How much damage has been done?

On 18 July, nearly 1,300 counties across 29 states were declared “natural disaster areas” by the US Department of Agriculture (USDA) as a result of crop damage and loss caused by the drought and heat.

The USDA also cut its maize and soya bean estimates for the year on 11 July. The projected US maize yield is down 1.3 tonnes per hectare to 3.7 tonnes per hectare, a total of 45 million tonnes less than was predicted in June. Estimates of total US soya bean production are also down by 4.2 million tonnes to 83 million tonnes compared with June, contributing to a sizeable overall drop in predicted US oilseed production for 2012–13.

“Persistent and extreme June dryness across the central and Eastern corn belt and extreme late June and early July heat from the central Plains to the Ohio River Valley have substantially lowered yield prospects across most of the major growing regions,” says the July issue of the USDA's monthly report, World Agricultural Supply and Demand Estimates.

How have the crop losses affected prices?

The United States exports 53% of the world's maize and almost 43% of soya beans globally, so any change in the US supply of these crops will affect prices worldwide. The price of maize last week hit a record US$8.16 per bushel ($321 per tonne), and traders think that prices could rise above $9 per bushel by early August unless there is a significant change in the weather. That seems unlikely at the moment, says Maximo Torero, a food-market and trade analyst at the International Food Policy Research Institute in Washington DC. Prices of soya beans are also up by almost 30% since the beginning of June, and by almost 60% since the end of last year, he says.

How does this compare to the food crisis in 2008?

The prices of soya beans and maize have passed the 2008 peak. But wheat, rice and oil prices have not matched their 2008 highs, so that will help to stave off a similar crisis, says Torero. There is also no sign of the export restrictions that were put in place in 2008 that further exacerbated prices.

Who will feel the effects most?

The direct impact of the increase in maize and soya bean prices will be felt in net importing countries such as Mexico and China.

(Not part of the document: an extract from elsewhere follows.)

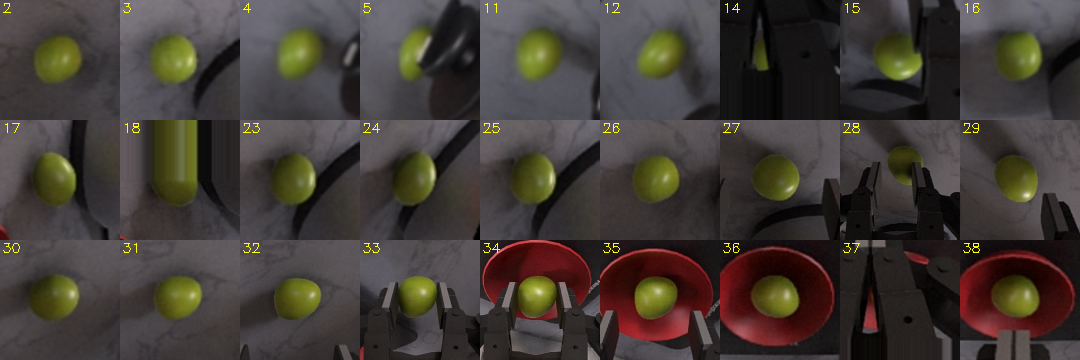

The price hikes are unlikely to affect sub-Saharan Africa directly, because people there tend to consume locally produced maize and are not major consumers of soya beans, says Torero.

How can science help?

Researchers are investigating how certain crop varieties — including sorghum and pearl millet, which originated in Africa — are able to withstand heat and drought conditions, says Mitchell Tuinstra, an agronomist at Purdue University in West Lafayette, Indiana. Many scientists are trying to unravel the complex crop genetics that allows these crops to tolerate environmental extremes, and they hope to use conventional breeding methods to create varieties that perform even better. There has already been some success with sorghum, which has shown improved productivity in drought conditions that occur late in the growing season in temperate and tropical environments, says Tuinstra.

Plant breeders are also working to improve the performance of maize under environmental stress, using both conventional breeding and genetic modification. The seed company Pioneer Hi-Bred in Johnston, Iowa, last year commercialized a conventionally bred drought-tolerant hybrid variety, and Missouri-based Monsanto expects to commercialize a genetically engineered variety soon.

In the meantime, some are turning to alternative solutions. “If I had a rain prayer or a rain dance I could do, I would do it,” US agriculture secretary Tom Vilsack told reporters last week.